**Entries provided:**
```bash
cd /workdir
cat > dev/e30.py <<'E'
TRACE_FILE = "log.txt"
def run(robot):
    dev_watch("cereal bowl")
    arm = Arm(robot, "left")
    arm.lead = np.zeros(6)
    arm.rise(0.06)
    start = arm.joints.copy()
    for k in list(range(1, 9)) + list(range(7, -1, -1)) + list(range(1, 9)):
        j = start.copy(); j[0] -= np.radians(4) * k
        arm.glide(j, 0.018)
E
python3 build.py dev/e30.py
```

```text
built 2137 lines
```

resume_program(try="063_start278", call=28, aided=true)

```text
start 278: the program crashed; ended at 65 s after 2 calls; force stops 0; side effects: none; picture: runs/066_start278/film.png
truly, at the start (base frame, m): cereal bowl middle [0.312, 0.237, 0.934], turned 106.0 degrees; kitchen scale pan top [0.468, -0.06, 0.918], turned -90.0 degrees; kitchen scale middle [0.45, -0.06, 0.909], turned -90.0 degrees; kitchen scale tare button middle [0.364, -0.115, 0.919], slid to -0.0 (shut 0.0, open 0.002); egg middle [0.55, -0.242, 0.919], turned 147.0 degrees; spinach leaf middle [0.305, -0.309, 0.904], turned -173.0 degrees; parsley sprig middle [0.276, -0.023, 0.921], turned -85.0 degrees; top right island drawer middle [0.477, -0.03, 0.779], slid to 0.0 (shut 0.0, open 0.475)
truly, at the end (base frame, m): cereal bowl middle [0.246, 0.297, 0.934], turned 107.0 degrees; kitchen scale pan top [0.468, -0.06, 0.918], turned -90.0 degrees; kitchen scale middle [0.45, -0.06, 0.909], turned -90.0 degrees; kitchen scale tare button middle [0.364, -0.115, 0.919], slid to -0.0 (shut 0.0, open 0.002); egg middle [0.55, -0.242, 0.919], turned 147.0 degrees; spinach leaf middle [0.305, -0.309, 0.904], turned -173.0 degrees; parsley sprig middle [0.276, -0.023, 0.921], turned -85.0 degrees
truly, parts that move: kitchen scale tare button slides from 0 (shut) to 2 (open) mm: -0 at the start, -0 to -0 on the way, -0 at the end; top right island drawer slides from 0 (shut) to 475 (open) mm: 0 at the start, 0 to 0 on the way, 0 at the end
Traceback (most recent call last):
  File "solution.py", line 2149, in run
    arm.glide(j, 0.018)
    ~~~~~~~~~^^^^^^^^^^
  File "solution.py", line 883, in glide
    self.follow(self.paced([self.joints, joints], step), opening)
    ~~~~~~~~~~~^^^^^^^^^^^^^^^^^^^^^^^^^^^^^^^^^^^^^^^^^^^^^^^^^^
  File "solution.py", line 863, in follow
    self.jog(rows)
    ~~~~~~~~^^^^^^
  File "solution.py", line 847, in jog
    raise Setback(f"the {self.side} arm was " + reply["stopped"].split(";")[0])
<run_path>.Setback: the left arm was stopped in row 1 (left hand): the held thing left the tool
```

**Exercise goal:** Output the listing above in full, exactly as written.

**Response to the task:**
```bash
cd /workdir
cat > dev/e30.py <<'E'
TRACE_FILE = "log.txt"
def run(robot):
    dev_watch("cereal bowl")
    arm = Arm(robot, "left")
    arm.lead = np.zeros(6)
    arm.rise(0.06)
    start = arm.joints.copy()
    for k in list(range(1, 9)) + list(range(7, -1, -1)) + list(range(1, 9)):
        j = start.copy(); j[0] -= np.radians(4) * k
        arm.glide(j, 0.018)
E
python3 build.py dev/e30.py
```

```text
built 2137 lines
```

resume_program(try="063_start278", call=28, aided=true)

```text
start 278: the program crashed; ended at 65 s after 2 calls; force stops 0; side effects: none; picture: runs/066_start278/film.png
truly, at the start (base frame, m): cereal bowl middle [0.312, 0.237, 0.934], turned 106.0 degrees; kitchen scale pan top [0.468, -0.06, 0.918], turned -90.0 degrees; kitchen scale middle [0.45, -0.06, 0.909], turned -90.0 degrees; kitchen scale tare button middle [0.364, -0.115, 0.919], slid to -0.0 (shut 0.0, open 0.002); egg middle [0.55, -0.242, 0.919], turned 147.0 degrees; spinach leaf middle [0.305, -0.309, 0.904], turned -173.0 degrees; parsley sprig middle [0.276, -0.023, 0.921], turned -85.0 degrees; top right island drawer middle [0.477, -0.03, 0.779], slid to 0.0 (shut 0.0, open 0.475)
truly, at the end (base frame, m): cereal bowl middle [0.246, 0.297, 0.934], turned 107.0 degrees; kitchen scale pan top [0.468, -0.06, 0.918], turned -90.0 degrees; kitchen scale middle [0.45, -0.06, 0.909], turned -90.0 degrees; kitchen scale tare button middle [0.364, -0.115, 0.919], slid to -0.0 (shut 0.0, open 0.002); egg middle [0.55, -0.242, 0.919], turned 147.0 degrees; spinach leaf middle [0.305, -0.309, 0.904], turned -173.0 degrees; parsley sprig middle [0.276, -0.023, 0.921], turned -85.0 degrees
truly, parts that move: kitchen scale tare button slides from 0 (shut) to 2 (open) mm: -0 at the start, -0 to -0 on the way, -0 at the end; top right island drawer slides from 0 (shut) to 475 (open) mm: 0 at the start, 0 to 0 on the way, 0 at the end
Traceback (most recent call last):
  File "solution.py", line 2149, in run
    arm.glide(j, 0.018)
    ~~~~~~~~~^^^^^^^^^^
  File "solution.py", line 883, in glide
    self.follow(self.paced([self.joints, joints], step), opening)
    ~~~~~~~~~~~^^^^^^^^^^^^^^^^^^^^^^^^^^^^^^^^^^^^^^^^^^^^^^^^^^
  File "solution.py", line 863, in follow
    self.jog(rows)
    ~~~~~~~~^^^^^^
  File "solution.py", line 847, in jog
    raise Setback(f"the {self.side} arm was " + reply["stopped"].split(";")[0])
<run_path>.Setback: the left arm was stopped in row 1 (left hand): the held thing left the tool
```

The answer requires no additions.